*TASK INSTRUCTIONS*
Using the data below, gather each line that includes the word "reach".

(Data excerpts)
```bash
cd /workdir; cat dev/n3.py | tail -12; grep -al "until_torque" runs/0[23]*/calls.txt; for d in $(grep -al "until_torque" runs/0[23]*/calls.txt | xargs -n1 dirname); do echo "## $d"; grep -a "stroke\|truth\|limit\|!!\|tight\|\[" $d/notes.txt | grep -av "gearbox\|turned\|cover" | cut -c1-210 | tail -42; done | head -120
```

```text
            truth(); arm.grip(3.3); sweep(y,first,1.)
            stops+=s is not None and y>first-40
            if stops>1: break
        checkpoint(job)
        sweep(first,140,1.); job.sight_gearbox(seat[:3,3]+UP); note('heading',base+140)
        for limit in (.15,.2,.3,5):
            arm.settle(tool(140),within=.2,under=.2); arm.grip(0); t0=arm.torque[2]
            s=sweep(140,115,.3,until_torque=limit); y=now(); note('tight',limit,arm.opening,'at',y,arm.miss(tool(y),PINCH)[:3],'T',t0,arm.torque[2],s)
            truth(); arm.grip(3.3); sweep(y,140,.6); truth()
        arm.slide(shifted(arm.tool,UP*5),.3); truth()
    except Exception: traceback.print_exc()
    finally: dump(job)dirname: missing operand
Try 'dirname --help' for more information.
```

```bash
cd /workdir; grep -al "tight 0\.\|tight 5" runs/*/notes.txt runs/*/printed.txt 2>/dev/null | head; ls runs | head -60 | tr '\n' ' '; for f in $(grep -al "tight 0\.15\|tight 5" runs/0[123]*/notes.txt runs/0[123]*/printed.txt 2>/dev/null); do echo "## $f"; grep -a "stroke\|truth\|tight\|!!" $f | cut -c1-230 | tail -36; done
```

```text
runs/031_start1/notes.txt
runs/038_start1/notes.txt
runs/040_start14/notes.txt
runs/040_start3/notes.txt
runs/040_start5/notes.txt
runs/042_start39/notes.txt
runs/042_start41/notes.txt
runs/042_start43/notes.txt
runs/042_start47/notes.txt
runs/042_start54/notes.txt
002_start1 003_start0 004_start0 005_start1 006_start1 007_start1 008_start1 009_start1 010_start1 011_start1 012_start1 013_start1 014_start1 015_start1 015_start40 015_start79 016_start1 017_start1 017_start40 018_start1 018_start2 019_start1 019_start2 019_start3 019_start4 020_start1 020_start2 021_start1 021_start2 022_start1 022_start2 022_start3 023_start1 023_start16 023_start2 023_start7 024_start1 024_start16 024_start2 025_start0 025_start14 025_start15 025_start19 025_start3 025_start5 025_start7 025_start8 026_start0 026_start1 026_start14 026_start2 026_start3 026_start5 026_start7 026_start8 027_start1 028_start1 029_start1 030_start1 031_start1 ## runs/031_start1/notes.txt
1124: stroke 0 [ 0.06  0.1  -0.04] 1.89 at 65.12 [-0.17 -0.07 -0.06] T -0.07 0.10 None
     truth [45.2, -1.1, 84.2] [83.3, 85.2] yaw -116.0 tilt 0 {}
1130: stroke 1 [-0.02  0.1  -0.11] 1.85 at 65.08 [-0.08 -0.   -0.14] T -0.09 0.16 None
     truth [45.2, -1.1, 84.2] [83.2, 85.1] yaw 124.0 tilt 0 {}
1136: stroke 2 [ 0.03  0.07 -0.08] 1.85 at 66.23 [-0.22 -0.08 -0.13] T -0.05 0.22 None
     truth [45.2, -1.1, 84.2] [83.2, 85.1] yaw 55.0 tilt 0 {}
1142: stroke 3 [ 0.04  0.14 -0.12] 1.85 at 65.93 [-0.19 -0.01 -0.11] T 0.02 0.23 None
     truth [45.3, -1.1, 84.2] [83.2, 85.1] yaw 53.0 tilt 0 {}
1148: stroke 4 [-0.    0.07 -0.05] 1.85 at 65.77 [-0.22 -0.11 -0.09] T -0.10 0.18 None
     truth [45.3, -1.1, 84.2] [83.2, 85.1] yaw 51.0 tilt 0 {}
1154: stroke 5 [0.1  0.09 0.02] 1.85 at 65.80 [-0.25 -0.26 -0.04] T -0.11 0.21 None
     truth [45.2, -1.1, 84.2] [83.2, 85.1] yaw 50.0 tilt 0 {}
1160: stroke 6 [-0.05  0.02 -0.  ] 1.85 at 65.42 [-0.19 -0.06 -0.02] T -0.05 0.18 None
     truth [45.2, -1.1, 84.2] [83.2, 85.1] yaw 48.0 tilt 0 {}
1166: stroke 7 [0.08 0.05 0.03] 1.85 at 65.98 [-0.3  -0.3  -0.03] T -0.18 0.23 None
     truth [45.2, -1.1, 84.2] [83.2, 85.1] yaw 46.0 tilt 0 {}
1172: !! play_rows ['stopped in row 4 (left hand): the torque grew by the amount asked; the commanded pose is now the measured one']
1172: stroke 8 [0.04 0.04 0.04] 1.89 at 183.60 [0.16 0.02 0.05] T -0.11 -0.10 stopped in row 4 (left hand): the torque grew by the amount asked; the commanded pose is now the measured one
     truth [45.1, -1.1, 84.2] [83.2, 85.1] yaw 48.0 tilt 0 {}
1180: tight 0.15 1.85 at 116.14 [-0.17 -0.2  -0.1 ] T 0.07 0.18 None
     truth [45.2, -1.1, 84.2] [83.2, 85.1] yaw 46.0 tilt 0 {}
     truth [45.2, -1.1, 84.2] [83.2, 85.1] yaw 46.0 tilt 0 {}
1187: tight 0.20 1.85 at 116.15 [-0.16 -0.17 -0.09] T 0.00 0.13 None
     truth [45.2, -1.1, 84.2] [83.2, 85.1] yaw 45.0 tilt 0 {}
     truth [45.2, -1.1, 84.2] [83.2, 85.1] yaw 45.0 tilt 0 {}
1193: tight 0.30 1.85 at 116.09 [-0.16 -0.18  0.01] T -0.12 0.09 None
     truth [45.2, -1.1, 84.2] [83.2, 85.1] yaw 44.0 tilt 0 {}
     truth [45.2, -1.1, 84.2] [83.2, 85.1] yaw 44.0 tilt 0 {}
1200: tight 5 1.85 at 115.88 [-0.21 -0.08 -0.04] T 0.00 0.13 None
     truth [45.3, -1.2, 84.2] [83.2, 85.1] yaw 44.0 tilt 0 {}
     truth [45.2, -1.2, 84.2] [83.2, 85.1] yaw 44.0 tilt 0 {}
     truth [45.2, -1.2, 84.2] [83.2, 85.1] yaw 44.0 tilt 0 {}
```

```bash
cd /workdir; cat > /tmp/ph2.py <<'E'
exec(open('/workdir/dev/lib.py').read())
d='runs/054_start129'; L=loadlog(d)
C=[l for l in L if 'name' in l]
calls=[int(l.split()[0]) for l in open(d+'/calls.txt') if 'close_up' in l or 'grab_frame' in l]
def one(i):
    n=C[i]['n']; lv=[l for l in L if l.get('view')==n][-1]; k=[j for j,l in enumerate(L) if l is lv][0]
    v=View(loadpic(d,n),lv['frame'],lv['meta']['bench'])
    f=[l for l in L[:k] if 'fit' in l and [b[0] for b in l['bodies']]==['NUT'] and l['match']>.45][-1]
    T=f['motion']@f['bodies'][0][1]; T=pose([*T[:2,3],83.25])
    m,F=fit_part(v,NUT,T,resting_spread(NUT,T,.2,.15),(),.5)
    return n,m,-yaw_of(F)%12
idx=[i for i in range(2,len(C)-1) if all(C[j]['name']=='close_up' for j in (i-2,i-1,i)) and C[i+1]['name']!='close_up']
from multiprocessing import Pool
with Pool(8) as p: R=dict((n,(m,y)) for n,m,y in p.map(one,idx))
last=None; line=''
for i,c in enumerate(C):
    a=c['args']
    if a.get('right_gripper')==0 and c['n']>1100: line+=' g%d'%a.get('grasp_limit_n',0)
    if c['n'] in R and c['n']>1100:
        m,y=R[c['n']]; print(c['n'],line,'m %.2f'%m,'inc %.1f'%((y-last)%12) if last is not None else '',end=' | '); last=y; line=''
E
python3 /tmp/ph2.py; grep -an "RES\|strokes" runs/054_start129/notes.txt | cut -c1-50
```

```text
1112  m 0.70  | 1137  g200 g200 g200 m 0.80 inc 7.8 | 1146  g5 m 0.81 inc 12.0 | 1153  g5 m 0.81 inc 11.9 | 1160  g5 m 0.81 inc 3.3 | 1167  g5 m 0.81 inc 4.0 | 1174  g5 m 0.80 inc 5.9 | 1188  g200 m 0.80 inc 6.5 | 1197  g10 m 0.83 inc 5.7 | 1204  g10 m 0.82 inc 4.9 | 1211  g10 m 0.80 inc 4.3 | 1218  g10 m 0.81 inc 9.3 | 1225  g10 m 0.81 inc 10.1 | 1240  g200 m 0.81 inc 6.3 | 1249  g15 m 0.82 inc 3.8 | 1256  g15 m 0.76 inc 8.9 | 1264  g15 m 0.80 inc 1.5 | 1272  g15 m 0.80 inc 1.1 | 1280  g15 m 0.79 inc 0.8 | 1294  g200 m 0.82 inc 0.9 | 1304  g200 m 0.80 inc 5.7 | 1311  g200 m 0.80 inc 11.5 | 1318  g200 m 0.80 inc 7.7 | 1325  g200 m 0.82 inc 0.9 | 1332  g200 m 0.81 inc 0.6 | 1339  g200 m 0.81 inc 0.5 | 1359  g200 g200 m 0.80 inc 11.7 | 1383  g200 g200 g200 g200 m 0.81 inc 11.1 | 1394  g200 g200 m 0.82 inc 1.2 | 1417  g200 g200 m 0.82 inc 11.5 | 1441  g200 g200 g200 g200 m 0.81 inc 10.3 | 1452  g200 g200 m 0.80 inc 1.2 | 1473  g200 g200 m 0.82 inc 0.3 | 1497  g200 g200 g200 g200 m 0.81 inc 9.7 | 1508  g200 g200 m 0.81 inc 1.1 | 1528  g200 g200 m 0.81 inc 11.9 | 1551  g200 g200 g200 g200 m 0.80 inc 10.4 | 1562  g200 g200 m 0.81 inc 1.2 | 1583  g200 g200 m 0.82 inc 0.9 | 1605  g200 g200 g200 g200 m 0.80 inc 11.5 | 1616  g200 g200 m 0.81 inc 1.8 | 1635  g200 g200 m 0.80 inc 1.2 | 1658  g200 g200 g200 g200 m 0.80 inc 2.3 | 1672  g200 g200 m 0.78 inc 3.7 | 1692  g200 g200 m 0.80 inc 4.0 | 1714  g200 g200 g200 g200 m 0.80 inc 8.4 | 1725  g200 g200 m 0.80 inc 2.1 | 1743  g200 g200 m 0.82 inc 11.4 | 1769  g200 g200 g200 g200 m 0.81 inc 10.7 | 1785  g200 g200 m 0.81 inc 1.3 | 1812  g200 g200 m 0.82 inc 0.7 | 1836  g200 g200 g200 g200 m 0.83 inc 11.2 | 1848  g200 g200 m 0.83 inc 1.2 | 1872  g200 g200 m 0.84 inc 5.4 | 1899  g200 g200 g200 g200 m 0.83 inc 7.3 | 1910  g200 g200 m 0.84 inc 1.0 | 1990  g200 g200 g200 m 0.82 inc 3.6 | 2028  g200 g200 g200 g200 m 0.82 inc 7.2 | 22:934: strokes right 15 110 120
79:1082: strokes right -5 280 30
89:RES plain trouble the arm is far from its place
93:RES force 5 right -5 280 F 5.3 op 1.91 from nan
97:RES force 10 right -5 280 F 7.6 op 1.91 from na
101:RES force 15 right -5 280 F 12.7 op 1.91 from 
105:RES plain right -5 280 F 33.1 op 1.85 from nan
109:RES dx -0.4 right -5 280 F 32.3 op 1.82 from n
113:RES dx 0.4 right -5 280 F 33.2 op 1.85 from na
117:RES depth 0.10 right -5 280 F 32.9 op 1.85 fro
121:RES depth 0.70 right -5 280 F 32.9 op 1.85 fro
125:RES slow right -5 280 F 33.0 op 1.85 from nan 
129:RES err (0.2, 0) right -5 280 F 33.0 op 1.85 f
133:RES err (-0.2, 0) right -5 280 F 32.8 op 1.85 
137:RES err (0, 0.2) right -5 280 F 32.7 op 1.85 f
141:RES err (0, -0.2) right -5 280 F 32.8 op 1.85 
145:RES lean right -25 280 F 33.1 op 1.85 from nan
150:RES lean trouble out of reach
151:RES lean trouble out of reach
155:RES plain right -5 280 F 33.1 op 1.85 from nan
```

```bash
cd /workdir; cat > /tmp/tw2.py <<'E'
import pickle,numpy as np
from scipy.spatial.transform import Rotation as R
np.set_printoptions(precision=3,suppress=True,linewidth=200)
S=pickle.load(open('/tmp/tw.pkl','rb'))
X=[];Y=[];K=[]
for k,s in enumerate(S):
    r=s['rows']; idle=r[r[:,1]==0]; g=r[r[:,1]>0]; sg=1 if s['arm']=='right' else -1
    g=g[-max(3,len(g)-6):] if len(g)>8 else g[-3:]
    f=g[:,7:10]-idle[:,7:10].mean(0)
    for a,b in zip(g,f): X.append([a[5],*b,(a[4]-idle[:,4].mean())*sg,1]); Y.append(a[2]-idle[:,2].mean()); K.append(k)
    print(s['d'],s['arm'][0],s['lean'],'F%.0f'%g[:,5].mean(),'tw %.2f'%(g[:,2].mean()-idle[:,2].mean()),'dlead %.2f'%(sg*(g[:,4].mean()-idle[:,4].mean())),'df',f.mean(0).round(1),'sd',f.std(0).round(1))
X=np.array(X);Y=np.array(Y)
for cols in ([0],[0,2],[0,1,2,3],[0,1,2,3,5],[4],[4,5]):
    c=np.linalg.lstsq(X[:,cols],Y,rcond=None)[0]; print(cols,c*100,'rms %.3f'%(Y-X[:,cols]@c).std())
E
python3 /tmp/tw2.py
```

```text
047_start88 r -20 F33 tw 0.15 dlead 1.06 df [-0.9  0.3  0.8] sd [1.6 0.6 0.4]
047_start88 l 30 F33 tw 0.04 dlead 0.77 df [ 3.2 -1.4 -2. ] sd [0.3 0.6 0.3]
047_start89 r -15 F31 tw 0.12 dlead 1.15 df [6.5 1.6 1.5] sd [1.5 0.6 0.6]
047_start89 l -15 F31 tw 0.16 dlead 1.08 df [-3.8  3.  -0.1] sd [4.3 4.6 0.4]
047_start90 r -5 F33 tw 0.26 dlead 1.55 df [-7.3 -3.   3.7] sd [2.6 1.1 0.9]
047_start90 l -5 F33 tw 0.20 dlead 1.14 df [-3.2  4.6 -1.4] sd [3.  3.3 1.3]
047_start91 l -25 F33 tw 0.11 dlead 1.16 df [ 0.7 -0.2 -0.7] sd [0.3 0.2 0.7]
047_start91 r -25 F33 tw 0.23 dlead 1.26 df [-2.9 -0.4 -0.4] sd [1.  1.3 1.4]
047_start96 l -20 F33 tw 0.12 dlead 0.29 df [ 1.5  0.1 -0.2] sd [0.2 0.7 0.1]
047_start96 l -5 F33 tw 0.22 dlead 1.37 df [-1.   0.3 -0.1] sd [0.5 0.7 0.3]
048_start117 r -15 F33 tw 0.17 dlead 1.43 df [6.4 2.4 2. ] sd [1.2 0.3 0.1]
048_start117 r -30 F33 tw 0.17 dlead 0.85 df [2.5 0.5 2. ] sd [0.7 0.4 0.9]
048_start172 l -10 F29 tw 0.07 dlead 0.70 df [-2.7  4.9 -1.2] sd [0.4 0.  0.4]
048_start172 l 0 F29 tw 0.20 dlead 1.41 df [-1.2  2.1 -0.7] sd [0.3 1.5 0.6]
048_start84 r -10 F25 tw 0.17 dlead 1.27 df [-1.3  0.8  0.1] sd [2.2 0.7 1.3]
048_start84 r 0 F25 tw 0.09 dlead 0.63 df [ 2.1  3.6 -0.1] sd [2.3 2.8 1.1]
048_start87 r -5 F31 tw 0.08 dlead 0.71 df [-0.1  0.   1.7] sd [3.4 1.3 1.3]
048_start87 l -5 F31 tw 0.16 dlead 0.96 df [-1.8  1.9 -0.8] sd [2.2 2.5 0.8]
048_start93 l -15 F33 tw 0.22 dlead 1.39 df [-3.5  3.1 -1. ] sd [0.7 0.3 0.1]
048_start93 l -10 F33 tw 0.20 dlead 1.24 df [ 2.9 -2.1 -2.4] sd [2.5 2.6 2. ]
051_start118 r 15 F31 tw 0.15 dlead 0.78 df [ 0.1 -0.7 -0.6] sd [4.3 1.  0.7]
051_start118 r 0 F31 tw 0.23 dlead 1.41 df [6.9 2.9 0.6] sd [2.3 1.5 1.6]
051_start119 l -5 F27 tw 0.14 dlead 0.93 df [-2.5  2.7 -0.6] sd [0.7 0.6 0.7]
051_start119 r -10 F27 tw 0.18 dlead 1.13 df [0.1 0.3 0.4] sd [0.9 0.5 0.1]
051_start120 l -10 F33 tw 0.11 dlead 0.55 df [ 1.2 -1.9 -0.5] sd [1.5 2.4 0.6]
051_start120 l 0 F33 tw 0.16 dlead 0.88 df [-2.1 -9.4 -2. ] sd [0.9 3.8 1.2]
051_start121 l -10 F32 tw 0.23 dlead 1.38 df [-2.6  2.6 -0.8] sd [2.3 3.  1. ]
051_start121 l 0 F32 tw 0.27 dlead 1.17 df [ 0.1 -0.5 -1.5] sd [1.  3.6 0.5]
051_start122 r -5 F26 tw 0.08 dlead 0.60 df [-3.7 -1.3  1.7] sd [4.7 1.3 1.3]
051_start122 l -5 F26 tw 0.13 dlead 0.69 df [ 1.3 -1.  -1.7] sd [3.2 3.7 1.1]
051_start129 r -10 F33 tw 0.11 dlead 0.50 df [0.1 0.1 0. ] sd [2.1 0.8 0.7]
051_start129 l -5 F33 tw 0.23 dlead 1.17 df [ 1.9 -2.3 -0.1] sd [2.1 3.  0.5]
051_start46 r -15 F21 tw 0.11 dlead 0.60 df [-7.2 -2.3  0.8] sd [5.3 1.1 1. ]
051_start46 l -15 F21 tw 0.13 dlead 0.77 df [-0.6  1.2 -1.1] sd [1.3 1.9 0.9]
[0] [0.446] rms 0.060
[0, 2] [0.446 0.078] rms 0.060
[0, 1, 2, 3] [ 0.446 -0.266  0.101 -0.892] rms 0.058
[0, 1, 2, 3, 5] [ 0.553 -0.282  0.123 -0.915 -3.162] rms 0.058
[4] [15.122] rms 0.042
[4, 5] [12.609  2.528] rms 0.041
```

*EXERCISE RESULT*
150:RES lean trouble out of reach
151:RES lean trouble out of reach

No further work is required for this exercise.